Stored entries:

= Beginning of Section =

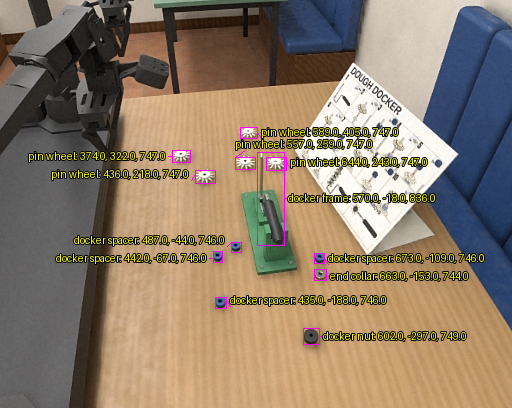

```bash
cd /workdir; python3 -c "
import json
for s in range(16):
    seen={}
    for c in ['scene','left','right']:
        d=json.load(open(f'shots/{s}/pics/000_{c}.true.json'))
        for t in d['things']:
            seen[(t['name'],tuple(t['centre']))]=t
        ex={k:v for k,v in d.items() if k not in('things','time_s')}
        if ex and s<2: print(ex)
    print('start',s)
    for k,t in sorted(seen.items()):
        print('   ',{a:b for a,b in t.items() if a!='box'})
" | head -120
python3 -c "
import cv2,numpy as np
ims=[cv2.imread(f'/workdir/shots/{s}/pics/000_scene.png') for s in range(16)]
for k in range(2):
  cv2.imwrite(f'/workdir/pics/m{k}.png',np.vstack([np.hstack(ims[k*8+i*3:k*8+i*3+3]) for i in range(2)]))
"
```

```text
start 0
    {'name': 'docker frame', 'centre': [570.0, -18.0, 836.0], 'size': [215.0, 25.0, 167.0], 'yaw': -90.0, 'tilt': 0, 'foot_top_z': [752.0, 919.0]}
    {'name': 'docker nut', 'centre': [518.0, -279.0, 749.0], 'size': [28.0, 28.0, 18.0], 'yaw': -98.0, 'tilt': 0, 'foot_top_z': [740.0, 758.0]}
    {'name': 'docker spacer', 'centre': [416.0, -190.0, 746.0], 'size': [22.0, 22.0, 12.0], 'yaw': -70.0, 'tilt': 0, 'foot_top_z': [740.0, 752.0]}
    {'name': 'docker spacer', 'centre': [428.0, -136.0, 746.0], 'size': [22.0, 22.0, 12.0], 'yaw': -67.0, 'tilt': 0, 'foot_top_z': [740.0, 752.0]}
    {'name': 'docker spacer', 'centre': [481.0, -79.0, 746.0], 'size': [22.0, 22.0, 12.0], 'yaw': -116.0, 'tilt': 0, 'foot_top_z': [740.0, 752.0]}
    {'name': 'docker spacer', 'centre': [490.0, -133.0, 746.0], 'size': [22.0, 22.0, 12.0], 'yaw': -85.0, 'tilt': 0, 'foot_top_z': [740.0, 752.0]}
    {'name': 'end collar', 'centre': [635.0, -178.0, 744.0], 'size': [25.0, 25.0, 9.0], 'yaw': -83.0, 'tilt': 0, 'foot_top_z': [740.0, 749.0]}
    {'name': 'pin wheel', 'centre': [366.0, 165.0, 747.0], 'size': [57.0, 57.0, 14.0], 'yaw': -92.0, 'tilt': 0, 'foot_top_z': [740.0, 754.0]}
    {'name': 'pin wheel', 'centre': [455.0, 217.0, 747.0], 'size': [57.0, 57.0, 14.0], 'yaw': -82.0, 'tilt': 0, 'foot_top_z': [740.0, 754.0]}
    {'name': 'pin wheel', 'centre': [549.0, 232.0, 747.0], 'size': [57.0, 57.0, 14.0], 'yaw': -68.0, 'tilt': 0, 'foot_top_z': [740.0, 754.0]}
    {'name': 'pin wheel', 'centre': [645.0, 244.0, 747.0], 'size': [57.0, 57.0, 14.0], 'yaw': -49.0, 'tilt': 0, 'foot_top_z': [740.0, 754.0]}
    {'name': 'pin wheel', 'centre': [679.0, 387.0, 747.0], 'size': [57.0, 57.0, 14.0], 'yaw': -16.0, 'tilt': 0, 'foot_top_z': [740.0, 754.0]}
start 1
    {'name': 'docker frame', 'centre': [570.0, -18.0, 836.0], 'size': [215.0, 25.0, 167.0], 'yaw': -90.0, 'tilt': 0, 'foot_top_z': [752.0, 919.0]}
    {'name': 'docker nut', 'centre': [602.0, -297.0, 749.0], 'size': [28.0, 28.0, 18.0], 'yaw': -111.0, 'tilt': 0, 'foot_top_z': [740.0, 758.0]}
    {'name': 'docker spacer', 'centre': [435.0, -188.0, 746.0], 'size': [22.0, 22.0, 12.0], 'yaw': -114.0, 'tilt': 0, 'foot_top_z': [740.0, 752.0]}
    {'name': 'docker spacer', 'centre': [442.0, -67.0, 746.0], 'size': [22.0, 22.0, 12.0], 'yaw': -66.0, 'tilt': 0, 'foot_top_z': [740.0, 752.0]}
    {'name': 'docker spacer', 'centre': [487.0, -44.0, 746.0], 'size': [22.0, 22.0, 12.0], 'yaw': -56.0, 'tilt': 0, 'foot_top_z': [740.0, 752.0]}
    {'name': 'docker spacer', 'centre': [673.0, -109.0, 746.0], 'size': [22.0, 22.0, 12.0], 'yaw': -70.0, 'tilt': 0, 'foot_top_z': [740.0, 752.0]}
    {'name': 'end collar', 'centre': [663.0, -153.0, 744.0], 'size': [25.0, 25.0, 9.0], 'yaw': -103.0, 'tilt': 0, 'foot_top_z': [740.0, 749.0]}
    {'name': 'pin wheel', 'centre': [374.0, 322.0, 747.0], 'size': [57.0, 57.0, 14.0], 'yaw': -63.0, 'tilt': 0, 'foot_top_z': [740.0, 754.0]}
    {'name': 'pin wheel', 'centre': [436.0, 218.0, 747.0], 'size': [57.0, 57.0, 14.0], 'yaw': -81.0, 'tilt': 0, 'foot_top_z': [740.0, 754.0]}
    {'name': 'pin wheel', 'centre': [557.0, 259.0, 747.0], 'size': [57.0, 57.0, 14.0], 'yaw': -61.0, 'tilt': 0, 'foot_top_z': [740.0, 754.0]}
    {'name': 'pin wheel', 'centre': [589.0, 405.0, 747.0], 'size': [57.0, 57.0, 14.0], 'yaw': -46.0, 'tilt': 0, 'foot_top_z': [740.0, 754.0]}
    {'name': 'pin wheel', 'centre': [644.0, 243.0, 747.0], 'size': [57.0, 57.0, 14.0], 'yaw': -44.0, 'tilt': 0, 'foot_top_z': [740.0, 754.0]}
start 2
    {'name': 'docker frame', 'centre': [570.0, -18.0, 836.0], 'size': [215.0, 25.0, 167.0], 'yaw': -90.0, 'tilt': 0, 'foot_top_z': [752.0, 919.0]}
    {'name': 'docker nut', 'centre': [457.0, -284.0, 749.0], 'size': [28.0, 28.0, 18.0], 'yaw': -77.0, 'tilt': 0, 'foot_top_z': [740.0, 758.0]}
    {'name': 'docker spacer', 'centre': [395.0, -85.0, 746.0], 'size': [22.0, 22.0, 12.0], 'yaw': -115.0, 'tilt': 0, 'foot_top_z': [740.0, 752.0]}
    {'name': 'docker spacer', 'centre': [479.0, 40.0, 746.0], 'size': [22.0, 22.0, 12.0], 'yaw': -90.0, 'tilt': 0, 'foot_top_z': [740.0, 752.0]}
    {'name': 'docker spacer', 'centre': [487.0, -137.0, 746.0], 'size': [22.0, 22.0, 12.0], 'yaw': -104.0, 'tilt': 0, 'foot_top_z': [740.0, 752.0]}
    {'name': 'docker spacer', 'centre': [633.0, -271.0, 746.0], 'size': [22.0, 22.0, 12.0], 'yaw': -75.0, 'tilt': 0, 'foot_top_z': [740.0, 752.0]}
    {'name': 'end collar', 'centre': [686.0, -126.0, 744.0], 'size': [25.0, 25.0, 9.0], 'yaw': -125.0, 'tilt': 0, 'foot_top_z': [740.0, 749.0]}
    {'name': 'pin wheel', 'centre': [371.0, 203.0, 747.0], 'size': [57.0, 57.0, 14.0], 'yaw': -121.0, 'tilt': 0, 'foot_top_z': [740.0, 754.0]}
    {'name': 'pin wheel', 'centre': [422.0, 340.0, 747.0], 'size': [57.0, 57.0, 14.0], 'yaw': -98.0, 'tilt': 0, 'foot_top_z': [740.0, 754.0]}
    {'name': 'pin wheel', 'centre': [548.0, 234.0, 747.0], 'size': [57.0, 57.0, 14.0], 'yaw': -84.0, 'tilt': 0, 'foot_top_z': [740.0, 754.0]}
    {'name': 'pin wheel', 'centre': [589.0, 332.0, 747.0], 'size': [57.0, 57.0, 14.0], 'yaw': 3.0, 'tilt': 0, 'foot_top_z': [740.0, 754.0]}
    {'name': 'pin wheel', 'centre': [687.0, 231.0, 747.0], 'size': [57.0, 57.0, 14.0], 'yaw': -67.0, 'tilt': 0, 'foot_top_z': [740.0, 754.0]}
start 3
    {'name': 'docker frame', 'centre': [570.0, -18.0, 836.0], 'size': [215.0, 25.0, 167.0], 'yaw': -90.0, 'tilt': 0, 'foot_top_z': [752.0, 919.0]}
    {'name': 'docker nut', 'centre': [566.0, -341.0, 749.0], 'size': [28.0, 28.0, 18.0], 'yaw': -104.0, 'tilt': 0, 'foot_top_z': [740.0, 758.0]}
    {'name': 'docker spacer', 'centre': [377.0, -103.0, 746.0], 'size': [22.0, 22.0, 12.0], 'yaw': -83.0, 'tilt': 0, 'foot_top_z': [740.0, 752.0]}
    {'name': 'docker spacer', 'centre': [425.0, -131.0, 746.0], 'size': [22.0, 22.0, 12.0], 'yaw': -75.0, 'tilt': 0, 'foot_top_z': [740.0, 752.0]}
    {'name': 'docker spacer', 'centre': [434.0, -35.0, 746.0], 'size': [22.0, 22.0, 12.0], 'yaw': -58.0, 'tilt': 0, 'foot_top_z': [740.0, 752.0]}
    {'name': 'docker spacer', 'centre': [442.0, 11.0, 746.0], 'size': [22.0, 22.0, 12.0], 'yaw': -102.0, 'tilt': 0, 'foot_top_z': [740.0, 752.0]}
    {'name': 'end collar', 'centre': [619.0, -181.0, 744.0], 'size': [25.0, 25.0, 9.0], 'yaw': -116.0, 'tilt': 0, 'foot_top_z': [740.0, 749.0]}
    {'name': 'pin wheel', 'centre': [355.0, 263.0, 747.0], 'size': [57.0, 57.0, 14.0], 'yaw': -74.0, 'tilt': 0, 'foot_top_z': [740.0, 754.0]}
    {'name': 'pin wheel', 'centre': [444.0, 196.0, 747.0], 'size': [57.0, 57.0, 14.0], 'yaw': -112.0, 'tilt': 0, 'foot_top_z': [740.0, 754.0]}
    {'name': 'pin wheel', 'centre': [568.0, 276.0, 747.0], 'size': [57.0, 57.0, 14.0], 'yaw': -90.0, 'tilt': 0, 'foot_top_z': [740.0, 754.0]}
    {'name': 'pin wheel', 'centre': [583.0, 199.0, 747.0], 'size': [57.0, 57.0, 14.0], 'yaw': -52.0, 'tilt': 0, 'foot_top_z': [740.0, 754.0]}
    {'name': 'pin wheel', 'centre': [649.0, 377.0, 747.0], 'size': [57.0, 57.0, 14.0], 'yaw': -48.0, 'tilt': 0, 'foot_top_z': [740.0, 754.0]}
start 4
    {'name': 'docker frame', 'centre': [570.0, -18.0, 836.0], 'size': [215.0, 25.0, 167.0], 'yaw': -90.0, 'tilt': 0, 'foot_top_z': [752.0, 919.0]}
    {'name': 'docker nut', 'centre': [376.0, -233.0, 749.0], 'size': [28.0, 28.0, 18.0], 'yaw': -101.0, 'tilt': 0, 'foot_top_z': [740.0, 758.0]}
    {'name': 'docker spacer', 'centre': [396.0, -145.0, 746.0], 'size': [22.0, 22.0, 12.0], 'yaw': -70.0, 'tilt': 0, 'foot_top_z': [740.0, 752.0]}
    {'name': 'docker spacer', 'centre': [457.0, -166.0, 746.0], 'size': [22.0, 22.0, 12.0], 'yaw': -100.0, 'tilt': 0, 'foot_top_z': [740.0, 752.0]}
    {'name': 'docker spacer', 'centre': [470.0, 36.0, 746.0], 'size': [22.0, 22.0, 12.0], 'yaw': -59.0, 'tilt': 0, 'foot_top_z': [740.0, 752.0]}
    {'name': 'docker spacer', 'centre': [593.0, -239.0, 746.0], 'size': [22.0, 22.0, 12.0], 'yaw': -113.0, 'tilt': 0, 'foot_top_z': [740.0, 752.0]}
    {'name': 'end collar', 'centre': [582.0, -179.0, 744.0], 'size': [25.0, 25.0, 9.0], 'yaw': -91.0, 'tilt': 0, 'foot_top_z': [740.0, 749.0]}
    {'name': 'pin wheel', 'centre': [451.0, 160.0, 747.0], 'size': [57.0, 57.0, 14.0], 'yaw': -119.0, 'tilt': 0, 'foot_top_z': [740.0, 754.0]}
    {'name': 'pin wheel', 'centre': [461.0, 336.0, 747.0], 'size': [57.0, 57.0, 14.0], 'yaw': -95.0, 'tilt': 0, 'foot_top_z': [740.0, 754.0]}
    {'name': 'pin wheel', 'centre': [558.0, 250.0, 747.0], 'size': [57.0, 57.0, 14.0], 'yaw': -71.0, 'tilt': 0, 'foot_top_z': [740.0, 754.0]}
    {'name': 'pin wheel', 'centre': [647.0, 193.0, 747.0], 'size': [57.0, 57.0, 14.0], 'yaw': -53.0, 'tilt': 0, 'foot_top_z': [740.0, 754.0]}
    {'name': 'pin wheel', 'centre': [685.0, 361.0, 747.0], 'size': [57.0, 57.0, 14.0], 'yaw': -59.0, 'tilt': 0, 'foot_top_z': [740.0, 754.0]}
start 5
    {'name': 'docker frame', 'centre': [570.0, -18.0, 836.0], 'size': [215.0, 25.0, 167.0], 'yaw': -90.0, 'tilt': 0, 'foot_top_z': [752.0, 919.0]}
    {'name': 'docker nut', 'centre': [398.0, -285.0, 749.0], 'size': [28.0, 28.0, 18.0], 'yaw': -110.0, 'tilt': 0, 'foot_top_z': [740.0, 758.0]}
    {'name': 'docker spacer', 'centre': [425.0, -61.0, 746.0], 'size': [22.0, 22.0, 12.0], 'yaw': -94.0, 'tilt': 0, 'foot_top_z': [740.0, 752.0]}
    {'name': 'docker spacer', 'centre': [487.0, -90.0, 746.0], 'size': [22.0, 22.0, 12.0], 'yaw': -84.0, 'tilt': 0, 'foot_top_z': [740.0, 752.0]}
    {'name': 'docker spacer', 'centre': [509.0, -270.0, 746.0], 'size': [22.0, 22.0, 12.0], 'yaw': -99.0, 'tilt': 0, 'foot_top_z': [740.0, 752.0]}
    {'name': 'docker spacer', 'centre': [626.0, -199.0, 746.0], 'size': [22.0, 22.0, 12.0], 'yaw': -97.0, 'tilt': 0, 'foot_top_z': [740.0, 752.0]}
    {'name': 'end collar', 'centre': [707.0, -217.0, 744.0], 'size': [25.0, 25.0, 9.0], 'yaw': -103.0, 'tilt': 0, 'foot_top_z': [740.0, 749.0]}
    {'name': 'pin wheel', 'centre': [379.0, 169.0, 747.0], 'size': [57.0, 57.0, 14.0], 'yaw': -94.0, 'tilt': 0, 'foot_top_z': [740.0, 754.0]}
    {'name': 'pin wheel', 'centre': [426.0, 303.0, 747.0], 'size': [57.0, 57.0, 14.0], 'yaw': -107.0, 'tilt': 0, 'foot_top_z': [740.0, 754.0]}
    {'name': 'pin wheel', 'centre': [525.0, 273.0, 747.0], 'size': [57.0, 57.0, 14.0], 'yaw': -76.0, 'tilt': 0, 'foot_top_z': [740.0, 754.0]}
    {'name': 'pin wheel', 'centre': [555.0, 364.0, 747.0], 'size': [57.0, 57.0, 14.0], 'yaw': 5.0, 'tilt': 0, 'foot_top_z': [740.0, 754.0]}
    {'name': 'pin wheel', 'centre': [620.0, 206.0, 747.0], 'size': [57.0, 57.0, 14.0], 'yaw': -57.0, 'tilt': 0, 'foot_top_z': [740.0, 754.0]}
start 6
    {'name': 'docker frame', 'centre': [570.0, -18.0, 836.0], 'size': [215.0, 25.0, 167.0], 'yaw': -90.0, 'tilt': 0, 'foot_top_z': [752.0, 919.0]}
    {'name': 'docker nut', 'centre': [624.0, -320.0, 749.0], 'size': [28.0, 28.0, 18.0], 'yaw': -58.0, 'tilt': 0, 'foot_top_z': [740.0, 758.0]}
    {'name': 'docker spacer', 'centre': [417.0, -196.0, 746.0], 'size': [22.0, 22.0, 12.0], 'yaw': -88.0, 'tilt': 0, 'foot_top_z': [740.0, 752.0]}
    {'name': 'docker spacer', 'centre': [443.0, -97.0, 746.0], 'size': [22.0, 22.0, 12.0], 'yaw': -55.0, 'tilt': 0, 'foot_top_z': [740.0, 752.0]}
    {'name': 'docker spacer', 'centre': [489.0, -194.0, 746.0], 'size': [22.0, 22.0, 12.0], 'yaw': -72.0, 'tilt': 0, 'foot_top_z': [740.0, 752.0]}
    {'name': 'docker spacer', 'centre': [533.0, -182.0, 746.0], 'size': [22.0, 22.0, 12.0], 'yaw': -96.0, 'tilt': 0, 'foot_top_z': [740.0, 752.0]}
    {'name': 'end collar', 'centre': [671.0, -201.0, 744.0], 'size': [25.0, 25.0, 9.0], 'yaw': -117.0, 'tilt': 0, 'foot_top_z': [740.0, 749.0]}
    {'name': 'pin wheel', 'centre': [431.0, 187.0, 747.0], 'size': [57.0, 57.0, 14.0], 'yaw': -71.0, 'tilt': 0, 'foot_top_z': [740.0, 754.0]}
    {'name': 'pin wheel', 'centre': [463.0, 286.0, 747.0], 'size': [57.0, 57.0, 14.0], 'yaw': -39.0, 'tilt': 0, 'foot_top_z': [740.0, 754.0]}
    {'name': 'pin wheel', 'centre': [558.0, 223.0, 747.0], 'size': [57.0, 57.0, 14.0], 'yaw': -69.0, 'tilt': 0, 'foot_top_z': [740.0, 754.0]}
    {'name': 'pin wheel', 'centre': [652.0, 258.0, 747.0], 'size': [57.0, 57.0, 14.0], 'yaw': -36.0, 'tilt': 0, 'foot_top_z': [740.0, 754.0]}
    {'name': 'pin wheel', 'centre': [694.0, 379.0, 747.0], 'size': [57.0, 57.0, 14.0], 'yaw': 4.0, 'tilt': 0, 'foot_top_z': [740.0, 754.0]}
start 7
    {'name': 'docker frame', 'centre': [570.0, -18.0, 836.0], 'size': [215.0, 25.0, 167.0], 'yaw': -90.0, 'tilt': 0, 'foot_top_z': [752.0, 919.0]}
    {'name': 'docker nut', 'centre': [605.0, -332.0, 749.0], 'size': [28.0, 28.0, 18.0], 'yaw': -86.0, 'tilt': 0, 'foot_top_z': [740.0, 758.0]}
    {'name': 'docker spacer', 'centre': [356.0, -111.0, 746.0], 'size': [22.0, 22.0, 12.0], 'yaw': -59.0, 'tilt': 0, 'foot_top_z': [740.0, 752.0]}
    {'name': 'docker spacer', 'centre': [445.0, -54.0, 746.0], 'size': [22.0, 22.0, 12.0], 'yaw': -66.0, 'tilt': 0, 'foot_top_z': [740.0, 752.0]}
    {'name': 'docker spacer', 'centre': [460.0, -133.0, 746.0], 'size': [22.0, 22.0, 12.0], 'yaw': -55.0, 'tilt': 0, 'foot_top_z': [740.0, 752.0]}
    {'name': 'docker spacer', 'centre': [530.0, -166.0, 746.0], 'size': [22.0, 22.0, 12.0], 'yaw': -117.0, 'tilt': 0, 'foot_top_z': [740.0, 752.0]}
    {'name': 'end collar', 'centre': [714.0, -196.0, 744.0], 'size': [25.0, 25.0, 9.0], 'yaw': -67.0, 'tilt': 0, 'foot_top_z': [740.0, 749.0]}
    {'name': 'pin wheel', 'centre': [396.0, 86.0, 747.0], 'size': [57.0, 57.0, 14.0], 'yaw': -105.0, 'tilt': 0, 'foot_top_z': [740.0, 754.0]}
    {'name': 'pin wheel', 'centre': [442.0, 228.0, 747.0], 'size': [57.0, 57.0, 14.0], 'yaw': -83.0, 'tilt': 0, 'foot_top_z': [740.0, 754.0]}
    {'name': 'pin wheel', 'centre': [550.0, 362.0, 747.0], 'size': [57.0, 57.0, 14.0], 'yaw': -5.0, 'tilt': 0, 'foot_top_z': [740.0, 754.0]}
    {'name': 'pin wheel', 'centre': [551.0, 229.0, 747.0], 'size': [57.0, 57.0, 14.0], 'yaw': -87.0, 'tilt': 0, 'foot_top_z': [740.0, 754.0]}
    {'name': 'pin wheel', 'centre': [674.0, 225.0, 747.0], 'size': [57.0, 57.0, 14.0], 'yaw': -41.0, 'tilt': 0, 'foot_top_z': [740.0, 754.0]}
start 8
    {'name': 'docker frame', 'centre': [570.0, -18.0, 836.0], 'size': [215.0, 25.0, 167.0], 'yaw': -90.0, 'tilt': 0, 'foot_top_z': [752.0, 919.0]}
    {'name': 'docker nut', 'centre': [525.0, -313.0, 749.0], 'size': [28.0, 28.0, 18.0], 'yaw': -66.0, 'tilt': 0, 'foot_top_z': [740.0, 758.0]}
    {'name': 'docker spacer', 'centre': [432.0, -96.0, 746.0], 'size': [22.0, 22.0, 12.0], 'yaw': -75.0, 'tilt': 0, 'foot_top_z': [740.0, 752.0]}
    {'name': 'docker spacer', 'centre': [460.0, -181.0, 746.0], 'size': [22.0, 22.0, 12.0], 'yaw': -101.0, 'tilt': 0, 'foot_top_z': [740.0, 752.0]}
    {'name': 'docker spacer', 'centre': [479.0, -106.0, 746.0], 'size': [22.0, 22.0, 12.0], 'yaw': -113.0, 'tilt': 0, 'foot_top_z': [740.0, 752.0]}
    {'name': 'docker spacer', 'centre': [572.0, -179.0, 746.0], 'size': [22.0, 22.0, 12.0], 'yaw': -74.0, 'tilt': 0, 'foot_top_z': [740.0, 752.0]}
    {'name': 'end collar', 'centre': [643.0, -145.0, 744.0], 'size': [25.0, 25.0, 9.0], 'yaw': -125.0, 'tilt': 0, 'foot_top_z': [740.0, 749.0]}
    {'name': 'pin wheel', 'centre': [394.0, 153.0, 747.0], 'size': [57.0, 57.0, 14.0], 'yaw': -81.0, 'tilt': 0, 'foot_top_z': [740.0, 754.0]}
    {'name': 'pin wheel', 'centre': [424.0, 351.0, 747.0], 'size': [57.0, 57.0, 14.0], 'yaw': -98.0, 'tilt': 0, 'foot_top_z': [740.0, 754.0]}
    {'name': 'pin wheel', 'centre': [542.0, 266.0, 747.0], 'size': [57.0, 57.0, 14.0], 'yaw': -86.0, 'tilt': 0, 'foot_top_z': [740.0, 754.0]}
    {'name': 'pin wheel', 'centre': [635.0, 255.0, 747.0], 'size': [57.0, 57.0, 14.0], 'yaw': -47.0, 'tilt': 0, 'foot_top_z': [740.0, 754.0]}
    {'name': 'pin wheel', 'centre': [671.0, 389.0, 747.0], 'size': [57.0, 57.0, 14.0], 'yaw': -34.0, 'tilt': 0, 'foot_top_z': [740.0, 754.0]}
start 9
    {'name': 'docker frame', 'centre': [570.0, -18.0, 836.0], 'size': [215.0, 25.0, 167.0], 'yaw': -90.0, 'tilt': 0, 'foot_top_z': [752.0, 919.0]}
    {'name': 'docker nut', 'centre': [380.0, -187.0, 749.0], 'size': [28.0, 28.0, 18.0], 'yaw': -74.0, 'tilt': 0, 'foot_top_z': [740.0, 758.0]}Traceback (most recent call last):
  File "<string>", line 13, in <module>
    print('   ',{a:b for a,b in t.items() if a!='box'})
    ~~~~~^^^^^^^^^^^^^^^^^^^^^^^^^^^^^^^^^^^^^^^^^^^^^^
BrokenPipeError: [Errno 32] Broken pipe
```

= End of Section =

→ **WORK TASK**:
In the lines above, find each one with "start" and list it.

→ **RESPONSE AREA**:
    print('start',s)
start 0
start 1
start 2
start 3
start 4
start 5
start 6
start 7
start 8
start 9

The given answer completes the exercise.